All the same, I try my best to be helpful, because I am the only person who can enter into Harrison’s interests, and he has really written a very entertaining little piece of work, full of odd bits of out-of-the-way knowledge, scraps of country lore and queer old-fashioned recipes and things. He must have made extraordinary good use of his holidays, and there’s not a plant or animal in the country fit for food that he doesn’t know the last word about. He has made a wonderful collection of botanical diaries, which ought to be of considerable scientific value, and he brings a really scholarly mind to his rather unscholarly subject. His water-colours, though too prim considered as pictures, make really rather attractive book-illustrations, and his drawings of plants and fungi are beautifully accurate in line and colour — far better than the stuff you find in the usual textbooks. And, indeed, the vagaries of the three-colour process are enough to make Job irritable. I told him that he should take as his motto for the book the famous misprint in the Bible, ‘Printers bave persecuted me with a cause’ — which pleased him.

8

Profiting by my position as literary guide and mentor, I have (with colossal tact) persuaded him to let the famous portrait be shown. We got around to it by way of cookery, oddly enough. I said that cookery was really a very important creative art, which was not properly understood in this country, being chiefly left in the hands of women, who were not (pardon me, Bungie) as a rule very creative.

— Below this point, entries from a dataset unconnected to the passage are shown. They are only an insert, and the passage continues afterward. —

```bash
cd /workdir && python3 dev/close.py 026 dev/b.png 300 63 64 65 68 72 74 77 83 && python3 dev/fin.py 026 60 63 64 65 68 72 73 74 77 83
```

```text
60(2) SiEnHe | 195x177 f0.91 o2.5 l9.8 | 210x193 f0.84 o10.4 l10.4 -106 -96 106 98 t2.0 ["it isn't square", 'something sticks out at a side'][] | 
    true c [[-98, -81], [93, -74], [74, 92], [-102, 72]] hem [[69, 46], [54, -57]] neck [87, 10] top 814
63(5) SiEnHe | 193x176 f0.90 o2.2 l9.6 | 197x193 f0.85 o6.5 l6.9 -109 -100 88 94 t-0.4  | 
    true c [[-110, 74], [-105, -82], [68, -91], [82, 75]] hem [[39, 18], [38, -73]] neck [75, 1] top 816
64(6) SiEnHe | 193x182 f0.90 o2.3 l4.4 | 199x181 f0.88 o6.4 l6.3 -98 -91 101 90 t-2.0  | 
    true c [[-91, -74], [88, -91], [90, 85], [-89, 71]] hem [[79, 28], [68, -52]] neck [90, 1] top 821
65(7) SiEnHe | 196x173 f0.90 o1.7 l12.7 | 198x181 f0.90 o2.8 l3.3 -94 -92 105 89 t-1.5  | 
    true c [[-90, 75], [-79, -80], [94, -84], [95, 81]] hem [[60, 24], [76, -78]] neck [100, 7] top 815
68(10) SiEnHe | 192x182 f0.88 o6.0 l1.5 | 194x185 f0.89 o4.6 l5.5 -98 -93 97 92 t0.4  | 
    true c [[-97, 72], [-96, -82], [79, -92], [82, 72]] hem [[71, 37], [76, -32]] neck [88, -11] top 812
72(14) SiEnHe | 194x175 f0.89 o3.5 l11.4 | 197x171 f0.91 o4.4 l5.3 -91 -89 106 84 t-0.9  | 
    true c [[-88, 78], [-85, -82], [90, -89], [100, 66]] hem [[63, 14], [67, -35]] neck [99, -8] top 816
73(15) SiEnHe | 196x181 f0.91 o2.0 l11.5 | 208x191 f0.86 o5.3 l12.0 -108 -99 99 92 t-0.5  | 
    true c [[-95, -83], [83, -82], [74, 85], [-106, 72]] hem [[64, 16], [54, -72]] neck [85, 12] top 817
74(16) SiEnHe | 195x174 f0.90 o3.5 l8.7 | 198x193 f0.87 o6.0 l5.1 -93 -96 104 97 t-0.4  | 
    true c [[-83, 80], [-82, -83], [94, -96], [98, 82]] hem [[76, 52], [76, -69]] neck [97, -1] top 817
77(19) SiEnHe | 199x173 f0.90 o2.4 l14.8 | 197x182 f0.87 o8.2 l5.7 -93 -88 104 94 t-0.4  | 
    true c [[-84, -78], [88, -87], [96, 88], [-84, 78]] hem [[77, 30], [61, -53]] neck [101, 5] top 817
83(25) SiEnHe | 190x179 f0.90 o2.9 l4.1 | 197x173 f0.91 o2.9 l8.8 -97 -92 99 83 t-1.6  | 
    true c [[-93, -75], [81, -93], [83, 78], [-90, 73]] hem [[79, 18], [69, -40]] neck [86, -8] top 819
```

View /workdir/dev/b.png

That led on to a general discussion of Art, and the yearning that every creative artist feels to obtain a public response to his art. And so, by devious ways, to Lathom and his picture. I said that, while I entirely understood Mrs Harrison’s quite natural feeling that to exhibit her portrait would be, to a great extent, exhibiting herself, to Lathom it was, of course, quite a different matter. It was his work, his handling of line and colour, for which he wanted public recognition. But I admitted that a woman could not be expected to appreciate this point of view.

As I had foreseen, Harrison took this as an indirect criticism of his wife, and promptly reacted against it. She was not, he said, like the ordinary woman. She had a remarkable gift for artistic appreciation. He felt sure that if he put it to her in the right light, she would see that it was not a personal question at all. Indeed, she had made no objection herself — it was he who had been afraid of exposing her to unwelcome notoriety. But it should be made quite clear that the painting was the important matter, and that the subject had no personal bearings of any kind.

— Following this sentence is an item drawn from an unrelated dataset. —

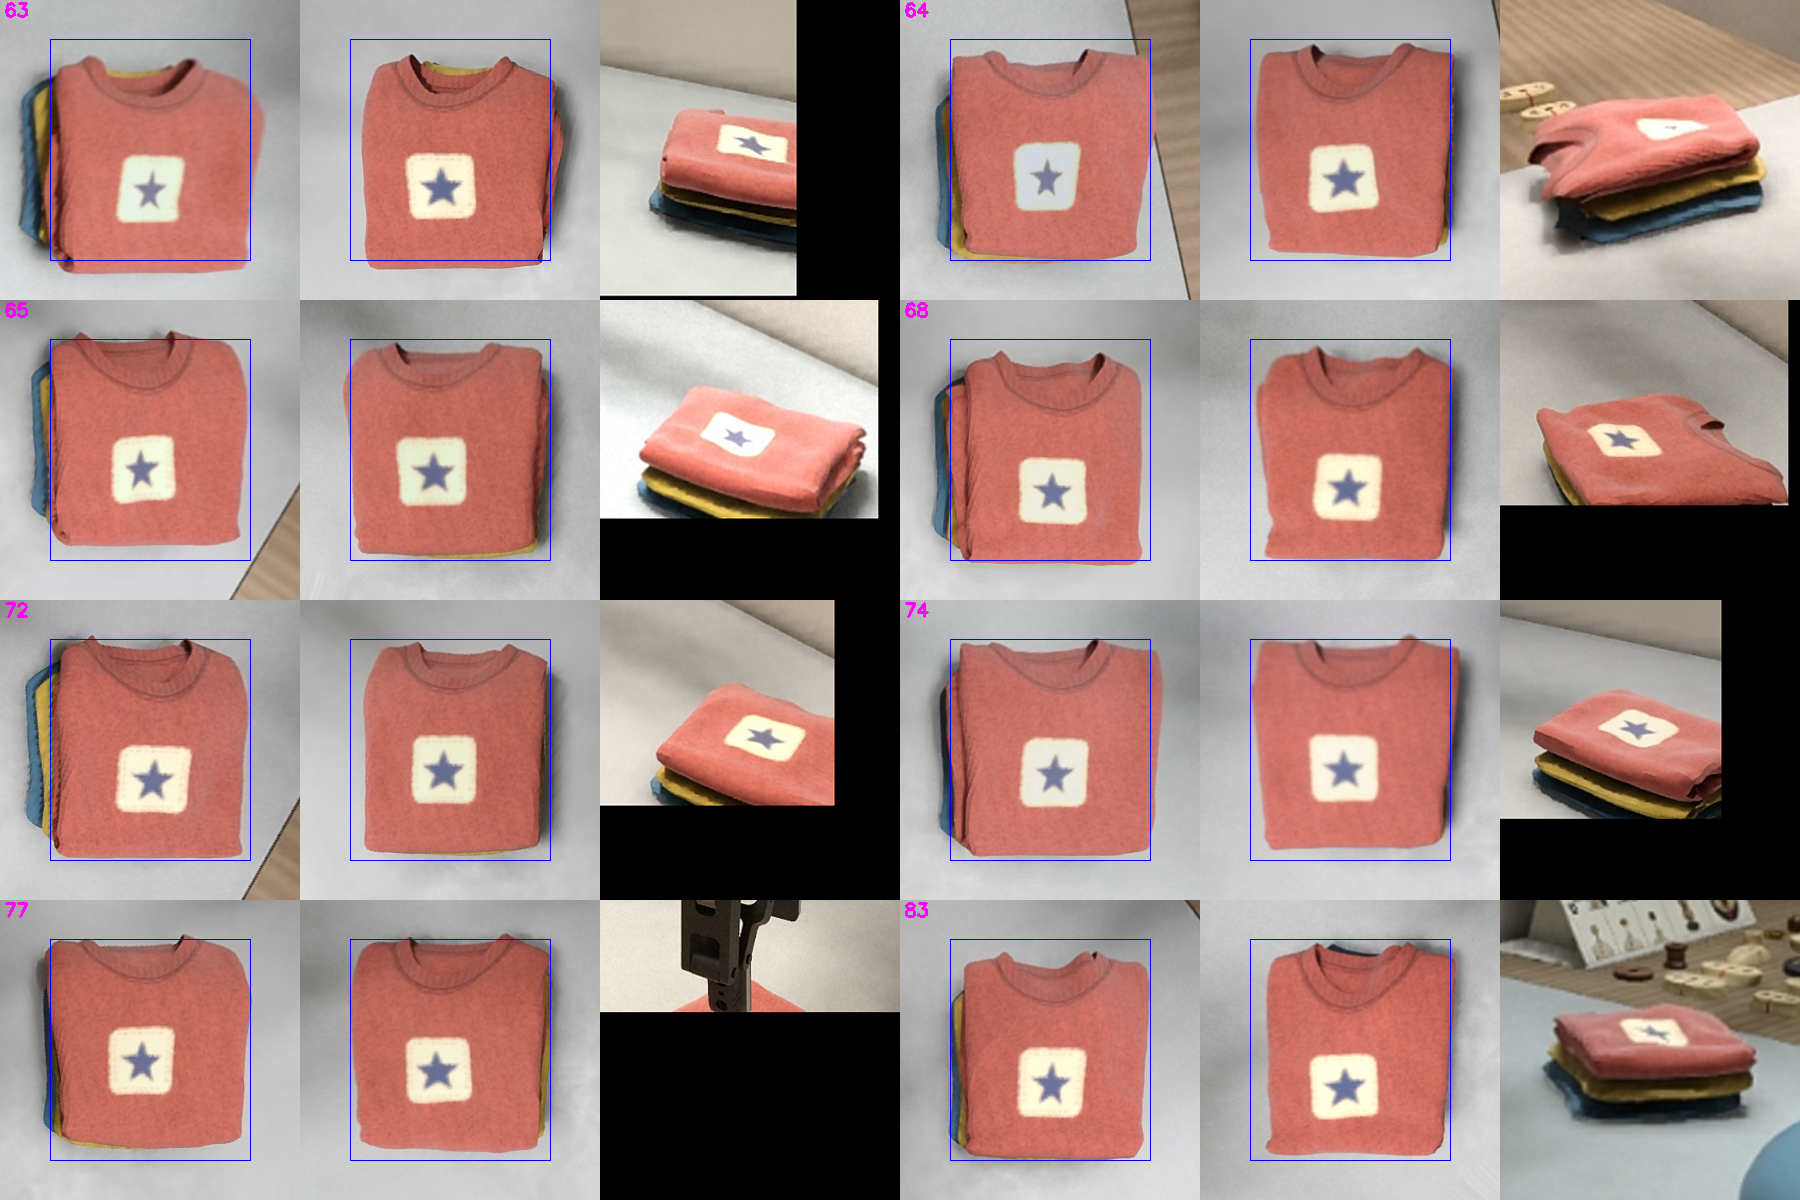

It was very odd, Bungie, to see him reassuring himself in this vicarious way. And it was still odder that I had a feeling all the time as if I was doing something unfair. His attitude about the thing was preposterous, of course, but I have a queer feeling about Mrs Harrison. She isn’t so stupid that she can’t see Lathom’s point of view. It would matter less if she were. It is that she is clever enough to see it and adopt it when it is pointed out, and to make it into a weapon of some kind for something or other. Not knowing that it is a weapon, either; practising a sort of ju-jitsu, that overcomes by giving way — good God! what a filthy bit of obvious journalese metaphor!